Gary Sheffield, who hit 129 home runs during his 3 1/2 seasons in Los Angeles, is the first member of the 500-homer club who hit as many as 100 for the Dodgers, according to 500hrc.com. . . .

Only Reggie Jackson hit as many as 100 for the Angels. . . .

Bruce Springsteen, who last week during a two-night stand called the Sports Arena “the joint that don’t disappoint,” might get an argument from longtime Lakers fans who saw Jerry West, Elgin Baylor & Co. go 0 for 4 in the NBA Finals during the 7 1/2 seasons they called the building home in the 1960s. . . .

Donald Sterling’s Clippers, of course, also played there. . . .

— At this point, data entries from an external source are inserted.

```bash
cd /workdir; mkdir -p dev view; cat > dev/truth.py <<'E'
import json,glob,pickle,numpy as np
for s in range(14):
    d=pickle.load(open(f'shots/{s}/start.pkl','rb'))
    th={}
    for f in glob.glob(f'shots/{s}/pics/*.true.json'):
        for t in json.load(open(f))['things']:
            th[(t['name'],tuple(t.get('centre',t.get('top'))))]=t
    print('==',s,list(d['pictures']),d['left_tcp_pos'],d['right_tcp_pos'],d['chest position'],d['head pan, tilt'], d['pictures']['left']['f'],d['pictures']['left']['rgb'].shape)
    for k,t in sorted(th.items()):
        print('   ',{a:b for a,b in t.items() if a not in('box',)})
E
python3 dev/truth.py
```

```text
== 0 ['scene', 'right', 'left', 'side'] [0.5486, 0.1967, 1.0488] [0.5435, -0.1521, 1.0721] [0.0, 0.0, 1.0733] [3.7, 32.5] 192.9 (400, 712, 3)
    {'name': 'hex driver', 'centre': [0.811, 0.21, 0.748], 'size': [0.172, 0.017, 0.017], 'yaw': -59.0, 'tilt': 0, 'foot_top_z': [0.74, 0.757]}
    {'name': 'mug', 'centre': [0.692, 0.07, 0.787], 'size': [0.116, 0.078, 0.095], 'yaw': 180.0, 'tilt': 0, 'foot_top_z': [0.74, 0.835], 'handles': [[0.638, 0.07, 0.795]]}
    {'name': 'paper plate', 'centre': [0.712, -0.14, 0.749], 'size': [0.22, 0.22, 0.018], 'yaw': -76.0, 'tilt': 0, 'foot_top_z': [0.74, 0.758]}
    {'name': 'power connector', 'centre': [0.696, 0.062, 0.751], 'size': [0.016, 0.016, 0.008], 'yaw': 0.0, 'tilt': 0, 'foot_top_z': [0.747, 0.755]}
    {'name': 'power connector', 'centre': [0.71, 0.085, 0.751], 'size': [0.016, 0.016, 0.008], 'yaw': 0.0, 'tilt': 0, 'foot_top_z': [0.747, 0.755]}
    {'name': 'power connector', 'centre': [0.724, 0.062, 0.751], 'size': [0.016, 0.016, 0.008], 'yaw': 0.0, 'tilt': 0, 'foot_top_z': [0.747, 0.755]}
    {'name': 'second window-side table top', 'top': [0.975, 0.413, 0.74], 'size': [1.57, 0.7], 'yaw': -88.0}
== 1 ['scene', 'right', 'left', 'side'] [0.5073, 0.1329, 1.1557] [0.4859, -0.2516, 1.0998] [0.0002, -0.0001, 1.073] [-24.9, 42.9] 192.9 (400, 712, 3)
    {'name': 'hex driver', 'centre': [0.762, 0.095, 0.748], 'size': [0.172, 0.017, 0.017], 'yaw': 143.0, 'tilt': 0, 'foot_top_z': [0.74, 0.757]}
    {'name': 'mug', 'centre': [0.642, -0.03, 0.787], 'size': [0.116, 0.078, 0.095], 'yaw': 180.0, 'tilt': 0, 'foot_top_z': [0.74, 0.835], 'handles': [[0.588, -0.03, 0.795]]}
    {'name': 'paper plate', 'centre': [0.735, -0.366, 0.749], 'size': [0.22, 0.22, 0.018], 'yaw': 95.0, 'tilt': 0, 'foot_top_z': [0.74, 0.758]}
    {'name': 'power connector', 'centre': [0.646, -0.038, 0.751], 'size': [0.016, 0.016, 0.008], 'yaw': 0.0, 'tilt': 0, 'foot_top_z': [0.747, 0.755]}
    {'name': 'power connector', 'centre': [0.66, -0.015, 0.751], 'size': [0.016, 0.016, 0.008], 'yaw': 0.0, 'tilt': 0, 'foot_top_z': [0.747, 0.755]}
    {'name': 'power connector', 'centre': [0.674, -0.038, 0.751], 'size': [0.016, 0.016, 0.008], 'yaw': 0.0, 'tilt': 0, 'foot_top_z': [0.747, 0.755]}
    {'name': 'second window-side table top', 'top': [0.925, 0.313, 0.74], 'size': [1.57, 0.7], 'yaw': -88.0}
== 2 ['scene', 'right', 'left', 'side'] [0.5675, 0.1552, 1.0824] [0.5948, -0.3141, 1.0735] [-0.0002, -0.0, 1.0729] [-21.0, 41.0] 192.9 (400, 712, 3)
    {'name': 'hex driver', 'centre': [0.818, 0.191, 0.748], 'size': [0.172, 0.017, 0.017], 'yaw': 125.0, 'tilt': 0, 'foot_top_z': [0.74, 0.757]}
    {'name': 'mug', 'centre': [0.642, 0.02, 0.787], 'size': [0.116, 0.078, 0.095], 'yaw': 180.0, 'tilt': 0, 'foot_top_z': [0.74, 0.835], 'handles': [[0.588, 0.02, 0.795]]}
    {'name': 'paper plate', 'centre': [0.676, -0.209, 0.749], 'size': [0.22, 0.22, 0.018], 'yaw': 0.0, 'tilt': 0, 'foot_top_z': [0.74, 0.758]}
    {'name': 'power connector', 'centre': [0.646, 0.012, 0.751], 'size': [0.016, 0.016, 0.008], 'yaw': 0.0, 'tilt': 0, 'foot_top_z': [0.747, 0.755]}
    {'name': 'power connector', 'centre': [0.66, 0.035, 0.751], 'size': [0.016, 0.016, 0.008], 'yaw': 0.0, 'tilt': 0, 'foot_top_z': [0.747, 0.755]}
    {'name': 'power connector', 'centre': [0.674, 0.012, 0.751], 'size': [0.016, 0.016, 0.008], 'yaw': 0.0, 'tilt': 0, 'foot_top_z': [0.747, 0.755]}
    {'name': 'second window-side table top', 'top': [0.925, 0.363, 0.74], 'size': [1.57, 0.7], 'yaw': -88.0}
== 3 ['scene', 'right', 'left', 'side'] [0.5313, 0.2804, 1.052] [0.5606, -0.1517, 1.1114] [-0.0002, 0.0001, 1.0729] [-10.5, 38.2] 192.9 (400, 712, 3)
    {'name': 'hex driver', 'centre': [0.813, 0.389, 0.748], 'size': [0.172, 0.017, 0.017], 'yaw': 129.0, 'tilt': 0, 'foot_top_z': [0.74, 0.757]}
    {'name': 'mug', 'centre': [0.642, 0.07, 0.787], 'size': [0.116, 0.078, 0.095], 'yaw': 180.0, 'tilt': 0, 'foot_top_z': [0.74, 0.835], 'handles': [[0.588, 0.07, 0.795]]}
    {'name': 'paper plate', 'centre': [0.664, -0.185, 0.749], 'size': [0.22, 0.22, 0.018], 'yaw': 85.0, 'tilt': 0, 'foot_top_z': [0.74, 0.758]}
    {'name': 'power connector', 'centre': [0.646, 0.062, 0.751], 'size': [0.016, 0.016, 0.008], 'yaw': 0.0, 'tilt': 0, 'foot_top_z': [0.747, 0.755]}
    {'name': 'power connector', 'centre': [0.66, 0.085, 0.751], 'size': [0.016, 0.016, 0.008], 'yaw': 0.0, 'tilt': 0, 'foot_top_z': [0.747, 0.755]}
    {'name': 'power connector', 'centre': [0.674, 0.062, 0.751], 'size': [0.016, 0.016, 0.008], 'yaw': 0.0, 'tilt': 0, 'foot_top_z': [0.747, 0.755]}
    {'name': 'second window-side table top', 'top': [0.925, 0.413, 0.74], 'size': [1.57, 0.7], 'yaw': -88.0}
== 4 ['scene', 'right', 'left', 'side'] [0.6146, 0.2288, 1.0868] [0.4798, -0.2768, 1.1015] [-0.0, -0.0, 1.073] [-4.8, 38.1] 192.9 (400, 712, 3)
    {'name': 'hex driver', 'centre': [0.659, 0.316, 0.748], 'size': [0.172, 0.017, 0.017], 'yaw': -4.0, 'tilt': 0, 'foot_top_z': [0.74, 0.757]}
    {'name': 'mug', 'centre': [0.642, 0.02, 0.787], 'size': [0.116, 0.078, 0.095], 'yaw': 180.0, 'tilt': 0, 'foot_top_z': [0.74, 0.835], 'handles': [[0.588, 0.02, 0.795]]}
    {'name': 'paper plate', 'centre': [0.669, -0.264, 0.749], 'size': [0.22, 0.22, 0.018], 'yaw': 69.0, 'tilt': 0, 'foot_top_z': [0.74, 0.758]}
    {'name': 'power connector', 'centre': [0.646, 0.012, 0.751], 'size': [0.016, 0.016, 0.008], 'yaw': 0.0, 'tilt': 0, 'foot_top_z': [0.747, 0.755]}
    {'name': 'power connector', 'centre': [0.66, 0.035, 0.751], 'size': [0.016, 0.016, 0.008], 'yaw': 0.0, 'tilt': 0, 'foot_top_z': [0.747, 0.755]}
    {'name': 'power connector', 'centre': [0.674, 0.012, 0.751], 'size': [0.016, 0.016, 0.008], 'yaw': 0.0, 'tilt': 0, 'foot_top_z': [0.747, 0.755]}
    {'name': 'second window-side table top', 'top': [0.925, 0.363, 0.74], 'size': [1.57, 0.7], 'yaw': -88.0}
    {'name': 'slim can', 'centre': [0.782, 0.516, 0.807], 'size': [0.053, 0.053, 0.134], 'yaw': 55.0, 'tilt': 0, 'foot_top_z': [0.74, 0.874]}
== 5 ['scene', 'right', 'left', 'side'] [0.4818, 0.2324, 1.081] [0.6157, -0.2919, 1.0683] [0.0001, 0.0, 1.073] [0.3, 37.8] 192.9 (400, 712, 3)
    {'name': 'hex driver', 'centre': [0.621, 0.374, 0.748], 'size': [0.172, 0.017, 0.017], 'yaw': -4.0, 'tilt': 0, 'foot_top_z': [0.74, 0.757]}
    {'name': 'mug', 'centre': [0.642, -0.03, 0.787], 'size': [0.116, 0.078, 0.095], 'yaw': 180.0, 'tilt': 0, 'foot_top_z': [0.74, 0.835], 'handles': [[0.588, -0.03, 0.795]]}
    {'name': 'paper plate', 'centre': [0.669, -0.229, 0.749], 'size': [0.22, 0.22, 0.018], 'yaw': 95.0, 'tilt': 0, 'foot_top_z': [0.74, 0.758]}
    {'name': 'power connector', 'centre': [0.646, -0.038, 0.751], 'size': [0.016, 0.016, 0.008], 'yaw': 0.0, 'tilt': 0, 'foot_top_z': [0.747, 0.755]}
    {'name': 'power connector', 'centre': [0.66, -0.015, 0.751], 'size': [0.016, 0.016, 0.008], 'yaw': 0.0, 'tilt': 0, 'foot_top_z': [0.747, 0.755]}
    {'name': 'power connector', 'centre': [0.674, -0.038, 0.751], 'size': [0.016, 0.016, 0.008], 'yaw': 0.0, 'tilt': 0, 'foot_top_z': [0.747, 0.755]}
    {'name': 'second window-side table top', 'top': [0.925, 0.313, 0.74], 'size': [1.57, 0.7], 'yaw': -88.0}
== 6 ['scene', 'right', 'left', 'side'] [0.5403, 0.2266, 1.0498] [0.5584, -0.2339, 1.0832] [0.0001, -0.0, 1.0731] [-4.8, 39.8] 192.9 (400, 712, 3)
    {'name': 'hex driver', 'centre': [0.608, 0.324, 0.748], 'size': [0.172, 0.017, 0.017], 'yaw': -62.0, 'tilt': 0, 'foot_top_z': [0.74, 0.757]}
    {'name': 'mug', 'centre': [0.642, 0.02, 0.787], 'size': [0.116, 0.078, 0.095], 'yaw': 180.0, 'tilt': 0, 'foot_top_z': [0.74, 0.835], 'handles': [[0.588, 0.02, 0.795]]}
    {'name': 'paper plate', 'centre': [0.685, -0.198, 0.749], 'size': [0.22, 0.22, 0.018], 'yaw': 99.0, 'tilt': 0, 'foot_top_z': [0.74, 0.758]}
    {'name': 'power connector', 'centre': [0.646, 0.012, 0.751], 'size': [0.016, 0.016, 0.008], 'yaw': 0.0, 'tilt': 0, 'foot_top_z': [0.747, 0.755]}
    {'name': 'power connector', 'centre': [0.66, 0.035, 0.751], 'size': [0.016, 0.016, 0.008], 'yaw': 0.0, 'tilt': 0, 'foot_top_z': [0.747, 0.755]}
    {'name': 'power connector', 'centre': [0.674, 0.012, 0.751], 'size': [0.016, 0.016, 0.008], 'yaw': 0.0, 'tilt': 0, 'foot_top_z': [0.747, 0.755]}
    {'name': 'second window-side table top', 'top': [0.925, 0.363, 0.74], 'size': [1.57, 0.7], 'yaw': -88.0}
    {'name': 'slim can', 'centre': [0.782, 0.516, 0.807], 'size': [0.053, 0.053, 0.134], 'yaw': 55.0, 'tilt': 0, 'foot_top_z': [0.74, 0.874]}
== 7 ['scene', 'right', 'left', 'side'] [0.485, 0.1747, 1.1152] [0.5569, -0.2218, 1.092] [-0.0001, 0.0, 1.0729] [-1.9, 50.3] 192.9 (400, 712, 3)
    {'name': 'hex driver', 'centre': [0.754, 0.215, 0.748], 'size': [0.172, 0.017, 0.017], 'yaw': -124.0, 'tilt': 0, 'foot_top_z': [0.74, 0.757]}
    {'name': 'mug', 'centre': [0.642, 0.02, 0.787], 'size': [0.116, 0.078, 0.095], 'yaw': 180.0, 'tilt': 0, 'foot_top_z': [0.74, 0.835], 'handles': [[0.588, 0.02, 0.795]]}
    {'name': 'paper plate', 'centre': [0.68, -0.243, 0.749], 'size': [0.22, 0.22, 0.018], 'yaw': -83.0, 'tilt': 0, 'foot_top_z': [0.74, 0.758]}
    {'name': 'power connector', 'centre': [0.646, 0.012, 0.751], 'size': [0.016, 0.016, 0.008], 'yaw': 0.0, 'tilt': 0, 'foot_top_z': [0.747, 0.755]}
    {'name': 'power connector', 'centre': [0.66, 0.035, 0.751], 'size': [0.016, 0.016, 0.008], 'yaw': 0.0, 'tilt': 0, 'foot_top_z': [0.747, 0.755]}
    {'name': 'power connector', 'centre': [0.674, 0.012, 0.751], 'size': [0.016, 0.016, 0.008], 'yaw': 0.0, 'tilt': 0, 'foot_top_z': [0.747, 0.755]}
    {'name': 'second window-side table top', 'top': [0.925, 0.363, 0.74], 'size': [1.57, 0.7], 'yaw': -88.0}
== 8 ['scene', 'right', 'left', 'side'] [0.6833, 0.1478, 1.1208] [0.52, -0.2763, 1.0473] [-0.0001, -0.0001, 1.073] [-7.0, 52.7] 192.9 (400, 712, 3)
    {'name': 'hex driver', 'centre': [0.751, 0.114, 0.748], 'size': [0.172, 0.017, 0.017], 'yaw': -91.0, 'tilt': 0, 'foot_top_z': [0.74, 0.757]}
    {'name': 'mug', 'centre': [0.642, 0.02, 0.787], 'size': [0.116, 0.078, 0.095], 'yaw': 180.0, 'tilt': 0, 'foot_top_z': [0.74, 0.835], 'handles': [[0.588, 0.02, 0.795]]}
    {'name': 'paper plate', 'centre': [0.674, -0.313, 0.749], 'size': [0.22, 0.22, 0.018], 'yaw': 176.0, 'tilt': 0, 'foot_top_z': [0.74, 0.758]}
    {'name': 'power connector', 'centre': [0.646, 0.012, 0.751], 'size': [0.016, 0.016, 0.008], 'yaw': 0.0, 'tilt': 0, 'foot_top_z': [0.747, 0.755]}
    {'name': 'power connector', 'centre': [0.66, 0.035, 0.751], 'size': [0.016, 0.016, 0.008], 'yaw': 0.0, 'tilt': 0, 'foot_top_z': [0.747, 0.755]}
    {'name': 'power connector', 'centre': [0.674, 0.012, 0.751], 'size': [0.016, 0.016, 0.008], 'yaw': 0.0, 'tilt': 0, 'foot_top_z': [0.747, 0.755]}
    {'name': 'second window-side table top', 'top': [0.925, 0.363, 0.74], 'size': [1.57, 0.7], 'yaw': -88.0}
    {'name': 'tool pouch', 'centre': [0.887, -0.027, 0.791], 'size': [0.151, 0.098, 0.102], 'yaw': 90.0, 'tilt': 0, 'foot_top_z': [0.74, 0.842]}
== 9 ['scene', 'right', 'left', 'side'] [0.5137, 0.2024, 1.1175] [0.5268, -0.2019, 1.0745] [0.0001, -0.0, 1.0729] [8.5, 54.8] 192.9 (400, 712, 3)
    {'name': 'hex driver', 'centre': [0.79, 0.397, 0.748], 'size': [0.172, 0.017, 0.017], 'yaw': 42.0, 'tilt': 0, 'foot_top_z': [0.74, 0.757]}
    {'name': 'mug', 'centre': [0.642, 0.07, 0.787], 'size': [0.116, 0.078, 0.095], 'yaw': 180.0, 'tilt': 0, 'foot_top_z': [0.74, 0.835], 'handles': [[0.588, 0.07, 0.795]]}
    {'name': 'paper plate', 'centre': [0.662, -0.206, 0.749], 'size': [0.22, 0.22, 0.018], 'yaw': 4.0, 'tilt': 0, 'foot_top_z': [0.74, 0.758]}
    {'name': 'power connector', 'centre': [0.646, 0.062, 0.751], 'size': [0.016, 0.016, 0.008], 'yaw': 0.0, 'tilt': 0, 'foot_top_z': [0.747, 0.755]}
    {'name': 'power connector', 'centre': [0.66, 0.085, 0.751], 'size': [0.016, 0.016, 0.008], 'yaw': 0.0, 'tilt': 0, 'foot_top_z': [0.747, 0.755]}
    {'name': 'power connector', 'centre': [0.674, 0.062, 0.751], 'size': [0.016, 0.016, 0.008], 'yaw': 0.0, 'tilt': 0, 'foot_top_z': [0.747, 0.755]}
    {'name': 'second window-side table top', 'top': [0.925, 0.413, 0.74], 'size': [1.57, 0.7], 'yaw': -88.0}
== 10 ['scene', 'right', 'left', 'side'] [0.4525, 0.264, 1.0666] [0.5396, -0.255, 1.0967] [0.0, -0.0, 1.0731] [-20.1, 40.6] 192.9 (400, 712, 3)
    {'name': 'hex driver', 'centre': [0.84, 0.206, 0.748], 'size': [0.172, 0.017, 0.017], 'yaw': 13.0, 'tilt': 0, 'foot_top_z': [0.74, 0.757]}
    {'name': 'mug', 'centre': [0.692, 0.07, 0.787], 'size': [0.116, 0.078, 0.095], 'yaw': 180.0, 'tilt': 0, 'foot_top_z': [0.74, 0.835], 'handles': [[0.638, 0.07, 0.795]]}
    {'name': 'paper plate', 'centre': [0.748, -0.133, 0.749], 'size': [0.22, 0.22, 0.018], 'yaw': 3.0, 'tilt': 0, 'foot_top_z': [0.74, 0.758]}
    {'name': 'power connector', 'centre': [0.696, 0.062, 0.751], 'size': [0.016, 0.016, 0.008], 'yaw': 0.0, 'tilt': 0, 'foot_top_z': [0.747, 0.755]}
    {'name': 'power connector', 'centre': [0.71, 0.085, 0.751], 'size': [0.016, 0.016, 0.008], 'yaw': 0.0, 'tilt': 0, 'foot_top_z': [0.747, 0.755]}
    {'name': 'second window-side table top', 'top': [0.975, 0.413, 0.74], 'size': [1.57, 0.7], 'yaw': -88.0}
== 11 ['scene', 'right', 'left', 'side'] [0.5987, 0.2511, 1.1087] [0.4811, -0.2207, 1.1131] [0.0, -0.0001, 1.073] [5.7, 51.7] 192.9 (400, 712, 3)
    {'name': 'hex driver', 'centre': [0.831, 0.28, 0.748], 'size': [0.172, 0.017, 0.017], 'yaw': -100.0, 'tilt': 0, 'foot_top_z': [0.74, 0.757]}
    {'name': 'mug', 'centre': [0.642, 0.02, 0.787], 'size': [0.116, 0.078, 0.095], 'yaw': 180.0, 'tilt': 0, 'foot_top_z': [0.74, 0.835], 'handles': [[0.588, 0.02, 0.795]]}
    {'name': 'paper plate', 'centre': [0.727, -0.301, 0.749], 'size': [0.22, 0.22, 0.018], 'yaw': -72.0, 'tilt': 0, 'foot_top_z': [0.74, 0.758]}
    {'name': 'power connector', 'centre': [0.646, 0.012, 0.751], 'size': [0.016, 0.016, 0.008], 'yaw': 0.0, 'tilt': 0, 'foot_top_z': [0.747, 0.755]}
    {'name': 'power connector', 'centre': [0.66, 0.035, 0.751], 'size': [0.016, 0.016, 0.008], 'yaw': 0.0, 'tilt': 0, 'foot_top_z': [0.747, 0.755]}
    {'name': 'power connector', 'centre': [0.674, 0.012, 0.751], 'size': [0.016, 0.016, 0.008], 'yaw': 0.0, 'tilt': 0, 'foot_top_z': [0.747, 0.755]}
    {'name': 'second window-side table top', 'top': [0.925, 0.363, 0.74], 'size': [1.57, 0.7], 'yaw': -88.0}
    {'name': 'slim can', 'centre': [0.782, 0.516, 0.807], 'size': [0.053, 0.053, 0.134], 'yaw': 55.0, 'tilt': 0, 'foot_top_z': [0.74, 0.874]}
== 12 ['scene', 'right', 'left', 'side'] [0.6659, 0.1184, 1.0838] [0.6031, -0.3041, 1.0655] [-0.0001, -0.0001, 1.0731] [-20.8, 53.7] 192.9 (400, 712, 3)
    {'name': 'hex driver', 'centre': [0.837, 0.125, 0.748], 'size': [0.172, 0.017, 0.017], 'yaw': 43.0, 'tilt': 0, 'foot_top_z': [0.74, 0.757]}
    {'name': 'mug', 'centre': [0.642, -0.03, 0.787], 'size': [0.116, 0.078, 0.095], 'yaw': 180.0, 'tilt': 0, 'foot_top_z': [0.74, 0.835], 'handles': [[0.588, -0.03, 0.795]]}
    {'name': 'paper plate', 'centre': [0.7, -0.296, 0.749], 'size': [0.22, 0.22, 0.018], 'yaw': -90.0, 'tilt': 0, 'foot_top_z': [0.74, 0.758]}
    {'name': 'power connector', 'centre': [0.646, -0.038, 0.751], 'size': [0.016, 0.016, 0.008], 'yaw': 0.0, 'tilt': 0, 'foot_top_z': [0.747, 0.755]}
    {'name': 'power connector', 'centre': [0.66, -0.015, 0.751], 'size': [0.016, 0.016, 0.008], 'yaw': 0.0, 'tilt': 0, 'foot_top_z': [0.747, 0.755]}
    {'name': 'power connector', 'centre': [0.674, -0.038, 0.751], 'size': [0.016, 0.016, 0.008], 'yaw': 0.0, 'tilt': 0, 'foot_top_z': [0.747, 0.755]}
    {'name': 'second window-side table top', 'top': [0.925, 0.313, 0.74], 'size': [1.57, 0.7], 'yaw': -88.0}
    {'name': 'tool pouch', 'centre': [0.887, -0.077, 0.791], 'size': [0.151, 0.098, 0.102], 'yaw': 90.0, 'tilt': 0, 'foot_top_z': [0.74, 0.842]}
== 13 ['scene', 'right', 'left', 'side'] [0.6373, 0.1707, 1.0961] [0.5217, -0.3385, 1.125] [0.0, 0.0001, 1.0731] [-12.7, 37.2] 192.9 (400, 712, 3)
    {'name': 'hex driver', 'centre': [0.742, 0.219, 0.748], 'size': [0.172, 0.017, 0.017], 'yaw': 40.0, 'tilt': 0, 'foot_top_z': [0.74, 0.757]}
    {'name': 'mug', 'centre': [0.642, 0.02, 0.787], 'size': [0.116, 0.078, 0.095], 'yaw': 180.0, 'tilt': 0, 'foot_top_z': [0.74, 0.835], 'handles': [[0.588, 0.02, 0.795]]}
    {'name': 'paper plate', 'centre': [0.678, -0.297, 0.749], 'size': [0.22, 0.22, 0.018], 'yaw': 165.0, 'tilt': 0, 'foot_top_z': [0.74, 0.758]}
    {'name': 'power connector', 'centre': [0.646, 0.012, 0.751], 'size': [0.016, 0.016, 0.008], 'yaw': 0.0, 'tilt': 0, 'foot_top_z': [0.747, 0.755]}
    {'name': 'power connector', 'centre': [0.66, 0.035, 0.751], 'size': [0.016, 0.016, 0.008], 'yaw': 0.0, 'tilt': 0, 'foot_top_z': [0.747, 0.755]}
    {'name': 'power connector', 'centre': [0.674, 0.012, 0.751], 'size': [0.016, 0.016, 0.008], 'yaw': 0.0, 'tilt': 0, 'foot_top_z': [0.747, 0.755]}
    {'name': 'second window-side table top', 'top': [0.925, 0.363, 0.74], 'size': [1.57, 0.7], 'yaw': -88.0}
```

USC’s annual “Swim With Mike” swim-a-thon raised $905,000 to fund scholarships for physically challenged athletes. . . .

Regarding a report that Deacon Jones coined the name given to the art of tackling quarterbacks behind the line of scrimmage, reader Dan Bates of Dana Point e-mails to note, “Here, I always thought Wilt Chamberlain was King of the Sack.” . . .

Former Times staffer Earl Gustkey, who died last week, was the Huell Howser of sportswriters, deeming virtually every story he ever reported as nothing less than a “crackerjack” yarn. . . .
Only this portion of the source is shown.